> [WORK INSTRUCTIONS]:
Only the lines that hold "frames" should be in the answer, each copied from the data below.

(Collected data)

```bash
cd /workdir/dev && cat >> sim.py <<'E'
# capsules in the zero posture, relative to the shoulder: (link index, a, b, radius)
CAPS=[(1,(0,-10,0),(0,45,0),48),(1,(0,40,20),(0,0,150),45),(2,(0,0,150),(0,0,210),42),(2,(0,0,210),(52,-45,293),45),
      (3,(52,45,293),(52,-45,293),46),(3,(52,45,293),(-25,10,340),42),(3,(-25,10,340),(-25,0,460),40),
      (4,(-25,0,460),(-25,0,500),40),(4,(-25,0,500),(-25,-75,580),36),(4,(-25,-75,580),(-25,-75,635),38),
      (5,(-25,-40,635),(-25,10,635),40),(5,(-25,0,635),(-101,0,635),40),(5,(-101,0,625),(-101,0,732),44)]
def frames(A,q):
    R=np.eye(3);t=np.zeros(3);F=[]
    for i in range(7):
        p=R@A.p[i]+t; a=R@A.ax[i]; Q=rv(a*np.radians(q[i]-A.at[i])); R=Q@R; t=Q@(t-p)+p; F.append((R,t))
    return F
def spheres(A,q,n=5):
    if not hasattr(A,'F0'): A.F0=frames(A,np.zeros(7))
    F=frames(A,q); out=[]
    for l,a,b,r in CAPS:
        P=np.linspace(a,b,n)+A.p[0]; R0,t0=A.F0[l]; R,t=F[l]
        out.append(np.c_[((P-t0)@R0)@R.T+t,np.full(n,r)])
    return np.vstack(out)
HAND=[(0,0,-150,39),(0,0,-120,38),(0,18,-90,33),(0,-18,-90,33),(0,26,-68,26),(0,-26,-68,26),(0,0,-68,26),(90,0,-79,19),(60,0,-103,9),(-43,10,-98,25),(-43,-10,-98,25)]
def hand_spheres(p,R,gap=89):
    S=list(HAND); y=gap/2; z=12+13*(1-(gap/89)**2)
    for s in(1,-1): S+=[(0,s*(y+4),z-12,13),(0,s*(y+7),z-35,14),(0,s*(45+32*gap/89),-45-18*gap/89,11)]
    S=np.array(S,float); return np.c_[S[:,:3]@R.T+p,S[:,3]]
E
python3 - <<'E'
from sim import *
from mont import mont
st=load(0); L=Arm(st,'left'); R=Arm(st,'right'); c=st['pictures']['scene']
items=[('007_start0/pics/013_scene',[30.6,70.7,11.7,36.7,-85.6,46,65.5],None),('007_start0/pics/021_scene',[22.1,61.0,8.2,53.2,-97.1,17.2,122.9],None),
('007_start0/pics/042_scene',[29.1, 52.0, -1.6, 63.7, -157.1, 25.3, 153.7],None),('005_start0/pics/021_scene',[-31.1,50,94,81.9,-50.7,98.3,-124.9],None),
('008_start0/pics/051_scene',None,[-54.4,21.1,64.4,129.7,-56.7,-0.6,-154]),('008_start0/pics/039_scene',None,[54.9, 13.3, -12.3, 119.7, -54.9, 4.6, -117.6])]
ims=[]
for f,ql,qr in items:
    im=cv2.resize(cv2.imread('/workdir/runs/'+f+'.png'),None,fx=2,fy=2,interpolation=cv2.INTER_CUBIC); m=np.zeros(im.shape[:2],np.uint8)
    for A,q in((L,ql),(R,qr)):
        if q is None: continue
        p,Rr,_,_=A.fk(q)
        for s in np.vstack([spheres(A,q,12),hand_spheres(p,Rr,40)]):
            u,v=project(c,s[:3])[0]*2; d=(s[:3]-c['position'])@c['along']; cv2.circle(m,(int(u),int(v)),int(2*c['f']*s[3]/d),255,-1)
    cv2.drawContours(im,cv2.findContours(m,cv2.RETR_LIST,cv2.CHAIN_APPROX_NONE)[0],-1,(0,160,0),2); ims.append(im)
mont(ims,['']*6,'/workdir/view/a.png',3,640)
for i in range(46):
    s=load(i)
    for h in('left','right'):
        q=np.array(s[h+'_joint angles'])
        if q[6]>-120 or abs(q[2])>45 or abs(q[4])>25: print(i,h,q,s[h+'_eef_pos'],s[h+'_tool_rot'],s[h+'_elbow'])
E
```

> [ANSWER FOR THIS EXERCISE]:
def frames(A,q):
    if not hasattr(A,'F0'): A.F0=frames(A,np.zeros(7))
    F=frames(A,q); out=[]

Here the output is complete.